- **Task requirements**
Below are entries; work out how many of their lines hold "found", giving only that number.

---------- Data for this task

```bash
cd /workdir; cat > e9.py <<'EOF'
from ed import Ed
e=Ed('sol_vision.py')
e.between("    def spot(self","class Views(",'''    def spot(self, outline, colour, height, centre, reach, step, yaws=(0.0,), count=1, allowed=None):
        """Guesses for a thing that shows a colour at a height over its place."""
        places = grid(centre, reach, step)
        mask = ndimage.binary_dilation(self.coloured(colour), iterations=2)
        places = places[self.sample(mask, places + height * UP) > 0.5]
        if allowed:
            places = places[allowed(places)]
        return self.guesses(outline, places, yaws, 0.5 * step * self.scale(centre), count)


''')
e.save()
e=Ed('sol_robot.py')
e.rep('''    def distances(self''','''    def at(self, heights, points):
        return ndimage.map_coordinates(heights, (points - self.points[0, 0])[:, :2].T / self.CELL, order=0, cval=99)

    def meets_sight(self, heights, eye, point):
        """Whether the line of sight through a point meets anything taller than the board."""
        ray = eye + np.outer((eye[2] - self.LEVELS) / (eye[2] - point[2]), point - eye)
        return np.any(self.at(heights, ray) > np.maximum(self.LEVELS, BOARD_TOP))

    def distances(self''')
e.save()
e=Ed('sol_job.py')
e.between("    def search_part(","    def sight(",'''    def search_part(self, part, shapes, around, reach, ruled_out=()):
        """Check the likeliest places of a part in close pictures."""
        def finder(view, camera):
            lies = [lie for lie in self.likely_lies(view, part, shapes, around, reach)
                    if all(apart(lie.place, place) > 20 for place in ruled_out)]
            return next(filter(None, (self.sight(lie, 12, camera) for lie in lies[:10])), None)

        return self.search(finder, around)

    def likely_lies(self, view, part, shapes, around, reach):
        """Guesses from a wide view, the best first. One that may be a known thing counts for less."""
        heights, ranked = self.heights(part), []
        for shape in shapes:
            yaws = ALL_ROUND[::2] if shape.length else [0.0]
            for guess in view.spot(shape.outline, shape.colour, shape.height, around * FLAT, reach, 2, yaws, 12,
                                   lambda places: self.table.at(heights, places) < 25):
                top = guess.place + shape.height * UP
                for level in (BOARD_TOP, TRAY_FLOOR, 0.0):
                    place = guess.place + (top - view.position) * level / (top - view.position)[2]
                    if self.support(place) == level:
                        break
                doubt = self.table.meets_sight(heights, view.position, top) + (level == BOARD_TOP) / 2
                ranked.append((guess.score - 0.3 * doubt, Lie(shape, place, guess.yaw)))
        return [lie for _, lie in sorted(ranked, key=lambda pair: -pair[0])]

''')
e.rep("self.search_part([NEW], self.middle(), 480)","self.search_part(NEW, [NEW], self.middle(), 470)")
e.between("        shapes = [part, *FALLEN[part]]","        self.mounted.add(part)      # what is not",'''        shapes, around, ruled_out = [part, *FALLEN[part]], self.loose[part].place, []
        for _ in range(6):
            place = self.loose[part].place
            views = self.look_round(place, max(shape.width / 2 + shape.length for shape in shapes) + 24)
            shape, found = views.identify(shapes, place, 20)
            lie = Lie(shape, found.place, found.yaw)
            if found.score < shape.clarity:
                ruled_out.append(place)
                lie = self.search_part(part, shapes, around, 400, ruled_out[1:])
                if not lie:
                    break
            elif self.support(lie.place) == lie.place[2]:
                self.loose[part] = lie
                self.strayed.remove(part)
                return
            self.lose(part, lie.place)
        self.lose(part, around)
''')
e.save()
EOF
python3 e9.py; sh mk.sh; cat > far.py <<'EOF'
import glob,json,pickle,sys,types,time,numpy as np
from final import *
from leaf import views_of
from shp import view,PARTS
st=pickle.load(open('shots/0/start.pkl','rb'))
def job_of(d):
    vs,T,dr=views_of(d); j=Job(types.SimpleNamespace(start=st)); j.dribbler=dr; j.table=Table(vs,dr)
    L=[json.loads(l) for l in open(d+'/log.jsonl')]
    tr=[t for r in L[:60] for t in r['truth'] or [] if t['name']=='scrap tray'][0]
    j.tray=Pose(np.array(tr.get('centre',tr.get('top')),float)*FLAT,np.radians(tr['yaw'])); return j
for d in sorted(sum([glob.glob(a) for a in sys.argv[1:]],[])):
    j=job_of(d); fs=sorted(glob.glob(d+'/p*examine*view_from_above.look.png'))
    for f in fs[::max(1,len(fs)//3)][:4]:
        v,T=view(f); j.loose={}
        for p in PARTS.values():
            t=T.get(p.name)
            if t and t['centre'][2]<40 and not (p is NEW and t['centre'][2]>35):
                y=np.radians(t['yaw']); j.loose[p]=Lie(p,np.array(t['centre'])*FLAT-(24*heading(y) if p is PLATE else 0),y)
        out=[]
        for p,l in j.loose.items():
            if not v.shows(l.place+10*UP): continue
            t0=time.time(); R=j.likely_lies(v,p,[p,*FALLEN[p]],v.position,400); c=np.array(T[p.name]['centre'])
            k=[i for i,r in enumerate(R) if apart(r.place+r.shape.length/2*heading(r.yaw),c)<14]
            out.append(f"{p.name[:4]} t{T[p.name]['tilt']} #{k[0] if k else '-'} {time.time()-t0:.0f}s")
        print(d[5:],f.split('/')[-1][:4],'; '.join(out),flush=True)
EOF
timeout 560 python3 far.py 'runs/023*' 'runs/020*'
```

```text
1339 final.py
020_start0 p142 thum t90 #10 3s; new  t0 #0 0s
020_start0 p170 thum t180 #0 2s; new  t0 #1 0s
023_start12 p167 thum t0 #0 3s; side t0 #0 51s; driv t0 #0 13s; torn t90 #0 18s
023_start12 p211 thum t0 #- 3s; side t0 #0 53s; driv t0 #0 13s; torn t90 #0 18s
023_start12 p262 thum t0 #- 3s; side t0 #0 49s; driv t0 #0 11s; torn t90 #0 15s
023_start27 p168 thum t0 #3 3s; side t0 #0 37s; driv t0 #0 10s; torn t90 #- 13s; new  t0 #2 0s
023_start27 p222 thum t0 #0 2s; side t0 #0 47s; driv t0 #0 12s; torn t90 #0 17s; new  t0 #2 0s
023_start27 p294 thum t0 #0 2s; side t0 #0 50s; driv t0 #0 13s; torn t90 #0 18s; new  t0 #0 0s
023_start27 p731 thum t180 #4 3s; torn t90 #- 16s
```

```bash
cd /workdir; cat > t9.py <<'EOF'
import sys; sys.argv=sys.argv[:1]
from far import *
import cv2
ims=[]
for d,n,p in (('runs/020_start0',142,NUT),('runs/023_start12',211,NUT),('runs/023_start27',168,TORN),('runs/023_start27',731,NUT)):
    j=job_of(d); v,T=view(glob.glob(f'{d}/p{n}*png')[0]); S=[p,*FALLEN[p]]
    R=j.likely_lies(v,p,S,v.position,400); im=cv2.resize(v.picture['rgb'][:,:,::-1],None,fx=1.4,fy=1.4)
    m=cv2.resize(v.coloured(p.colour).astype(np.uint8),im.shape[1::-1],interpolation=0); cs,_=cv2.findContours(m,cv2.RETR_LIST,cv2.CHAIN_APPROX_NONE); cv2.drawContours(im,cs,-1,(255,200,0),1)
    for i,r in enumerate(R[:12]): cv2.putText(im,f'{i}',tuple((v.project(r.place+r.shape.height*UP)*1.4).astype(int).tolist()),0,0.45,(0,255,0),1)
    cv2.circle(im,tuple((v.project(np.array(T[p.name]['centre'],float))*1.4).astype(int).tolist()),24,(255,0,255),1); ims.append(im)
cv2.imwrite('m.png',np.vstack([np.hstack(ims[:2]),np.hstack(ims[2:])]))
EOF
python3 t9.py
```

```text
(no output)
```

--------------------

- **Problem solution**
3